Think about the people with whom you find yourself regularly arguing, upset by, bored with, or troubled over—all signs of stuck relationships. Your relationships with these people have way too much emotion in them, far too often. The relationship just doesn't feel very healthy or productive. You spend too much time dealing with the problems that you have with these people. Sound familiar?
How did you get there? And what you can you do about it?
The answers are rooted in the Ostrich Effect. Start by working backwards from what you know to what you have not yet allowed yourself to know. Like a physician, begin with what presents itself (symptoms) and work toward what it might mean (disease). Start with what you believe is the problem. Let's say that you're upset that a work colleague is always late. You are often angry when you are with her. So you tell yourself a story to make sense of the anger. Your story is that you are responsible and respectful, thoughtful about others, whereas she thinks her time is more valuable or she is just oblivious. You've now framed your experience to make sense of your anger.
But knowing about the Ostrich Effect leads you to suspect that not all is how it seems. You know that your constant anger toward your always-late friend or colleague might flag something else instead. Here is what you know, in principle: outsized emotions are markers of buried truths that need to be excavated and understood; people bury truths that make them anxious; they distract themselves from those truths as best they can; and truths that cannot be named always express themselves in some fashion. Knowing this, you become newly watchful. You start to look at the moments when your feelings about the other person stretch past where they really should. The outsized emotions are clues as to where you may have buried something important.
Soon enough your friend is again late. She is really a problem. You are immediately angry. You do not, however, express that anger. You inspect it. You wonder what it means. You question yourself. Why do I have so much anger here? Why here, why now, why with my friend? Where does it come from? What else might this anger be about? Just posing such questions loosens the grip of the Ostrich Effect. You find yourself curious. You are ready for a different story to emerge, one that takes into account what moves beneath your own surface.
At this point, you might continue to go it alone or you might need some help. Either way, you need to think symbolically. What might the troubling issue symbolize for you? Let's look at the lateness again.
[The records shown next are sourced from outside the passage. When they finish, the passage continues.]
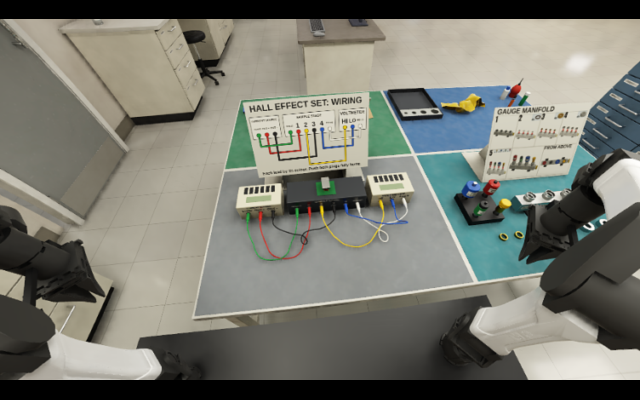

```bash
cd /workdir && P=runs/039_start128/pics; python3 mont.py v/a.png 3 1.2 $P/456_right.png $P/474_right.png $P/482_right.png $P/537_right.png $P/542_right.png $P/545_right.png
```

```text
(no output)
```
Thinking about it, you realize the lateness symbolizes a real lack of respect for you. It is as if she is saying that your time—and by extension, you—have less value and importance. This infuriates you.
This fury is an important piece of information. What is that about? Was there a particular moment in which you had felt particularly dismissed or devalued by the colleague? Presumably, there was. The work now becomes figuring out what that striking moment had been, what it made you think and feel, and your resulting behaviors. Of course, there is also the possibility that you go through the world always feeling devalued by lots of people, as an all too familiar experience. If so, this is a therapeutic issue, focused on earlier moments in your own history.
Then it hits you. There had been a moment. Your colleague had forgotten to keep a commitment she had made to you. Later, you called and asked what happened. She had told you that in her position at the company she was usually working on something really important, and that your job was more "flexible." The other's comment hurt you greatly but you never said anything. The thought of saying something made you anxious. Perhaps you were afraid of losing the relationship, not having that many close colleagues. Perhaps you did not want a confrontation in which you discover just how much she thinks she is more important or central than you. Or perhaps you needed her for what she could do for you and did not want to put that in jeopardy. So you made your way into the Ostrich Effect. You averted your gaze in that moment, shoved away the hurt and anger, and began to use the other's lateness as the distraction that allows you to express anger without going near what makes you anxious.
And now you're stuck. But you are getting ready to not be any longer. Perhaps there is a particularly bad interaction that leaves one or both of you upset, sounding out a distress signal. You pause, momentarily suspending the certainty that your anger is because she is always late. You inspect yourself. You can do this on your own; you can also get the helpful reflections of someone else. You find that there really is too much emotion in you. You are not certain from where it all comes.
Now you face the choice: Do you pause, speak a moment of truth, name what is right there to be named, and invite the other to join you in making right what is wrong? Or do you stay where you are, hiding in plain sight?
This is a choice that only you can make. Knowing something about the Ostrich Effect—how you get into and out of it—means that you can make this choice consciously rather than unconsciously. You now know that your beliefs about a troubled relationship create the surface of your understanding. You now know that beneath that surface there is much that can, and probably does, move. You now know that examining what is beneath is what allows you to escape the Ostrich Effect. You can no longer not know any of this. You can only choose to act based on this awareness.